第4章 はしやすめ
「先輩、それやりますよ!」
「その書類はもう出しましたよ。」
「先輩、書類に不備が...」
「宇航って最近入ってきた子!凄く良い子じゃない!?」
「うんうん。イケメンだし~」
「仕事凄くできるよね、最近凄く楽になった!」
仕事が出来すぎ宇航の噂は瞬く間に広がった。特にその目立つ容姿からか侍女達が騒いでるのを何度も目にした。確かに関わってみたら凄い出来る子だったし、気が利く。私が仕事が多い...と死にそうになっていれば笑顔でやりますよ!と言われた。流石に申し訳ないし、秘蔵の文書とかもあったから断ったけどね。
「、」
「はい。」
最近、紅炎様とお茶をする機会が増えた。あれ以来紅炎様は私を惚れさせようと少しの時間も過ごそうとなさる。正直早く私の事見限って欲しい...。
「最近、新しく入った官吏が噂されている様だが、」
「紅炎様のお耳にも入っていましたか...。そうなんですよ、最近凄く優秀な人材が入ったのですよ。それはもうとても良い子で...」
紅炎様に宇航の事を話してみると、非の打ち所が無いことに気付いた。それは良いことではあるが、同時に何か裏があるのではないかということにもなる。
「...?どうした?」
「あっ、いいえ、ただ、その、宇航が敵国のスパイだったらどうしようと...」
「その時はその時だろう。」
「ま、まぁそうですよね...。」
紅炎様がそろそろ執務があるということなので、お茶請けやお茶が乗ったお盆を持って厨房に向かう。その間考えることは先程のスパイ疑惑のこと。

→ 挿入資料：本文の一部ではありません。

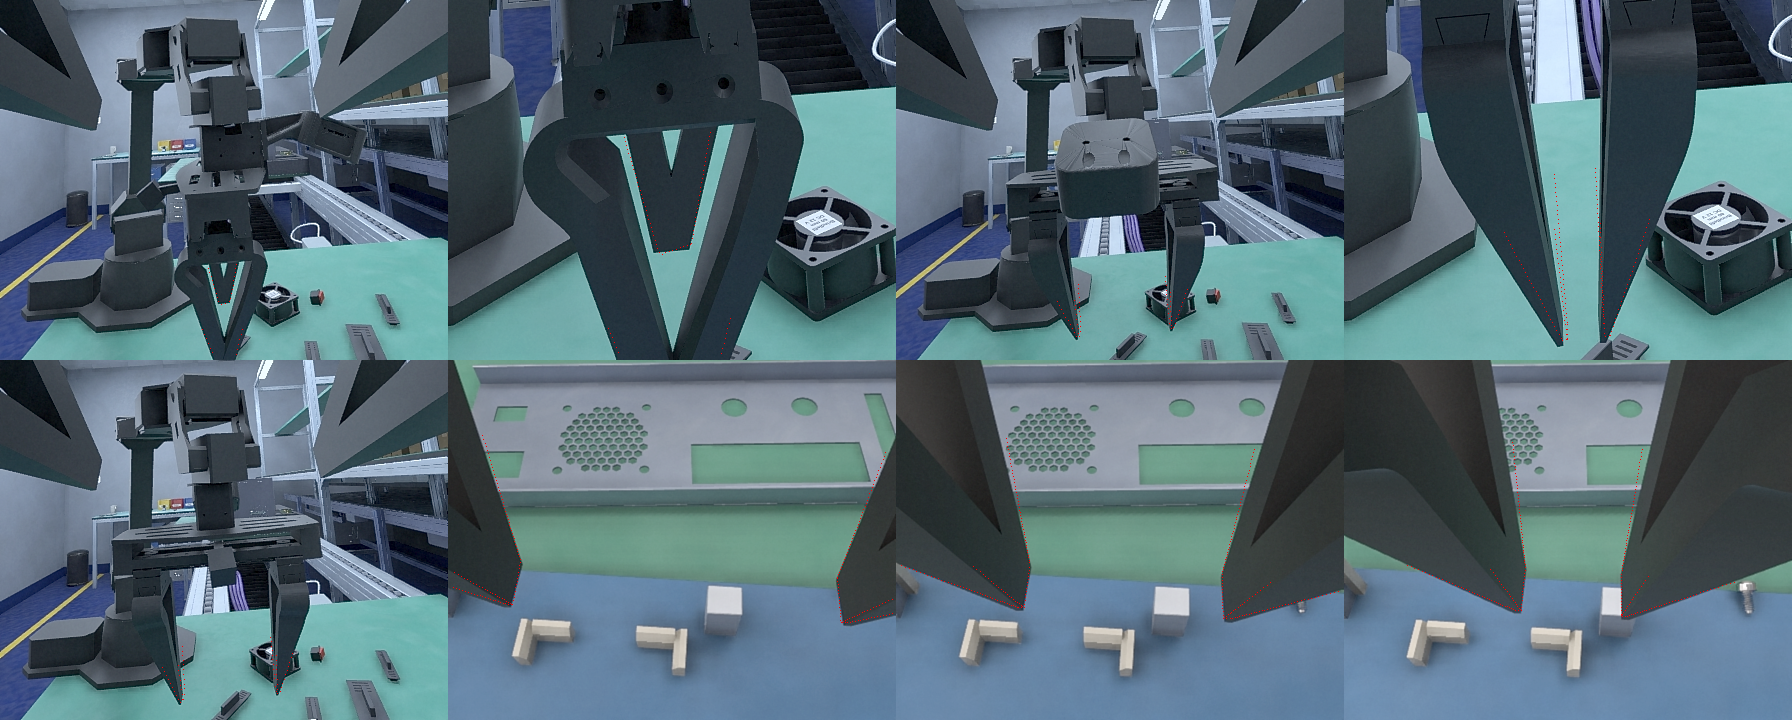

折角良い子が入ったのに、スパイなんて悲しいじゃないか。宇航がスパイではという気持ちを否定するように首をぶんぶんと振れば、目と鼻の先にあった厨房が騒がしいことに気付いた。
「どうしたの?」
その場にいた板前に尋ねると、少し顔が青いのに気づいた。ただ事ではないようだ。
「それが...今日の夕餉にと作ったものにですね、長瓜の器がありまして...」
長瓜の器、と言えば最近手に入れた陶器だったか...。蓋とお皿に別れているそれは蓋がカッチリハマる位置は1つしかなく、それは板前と皇子、その従者しか知らないものだ。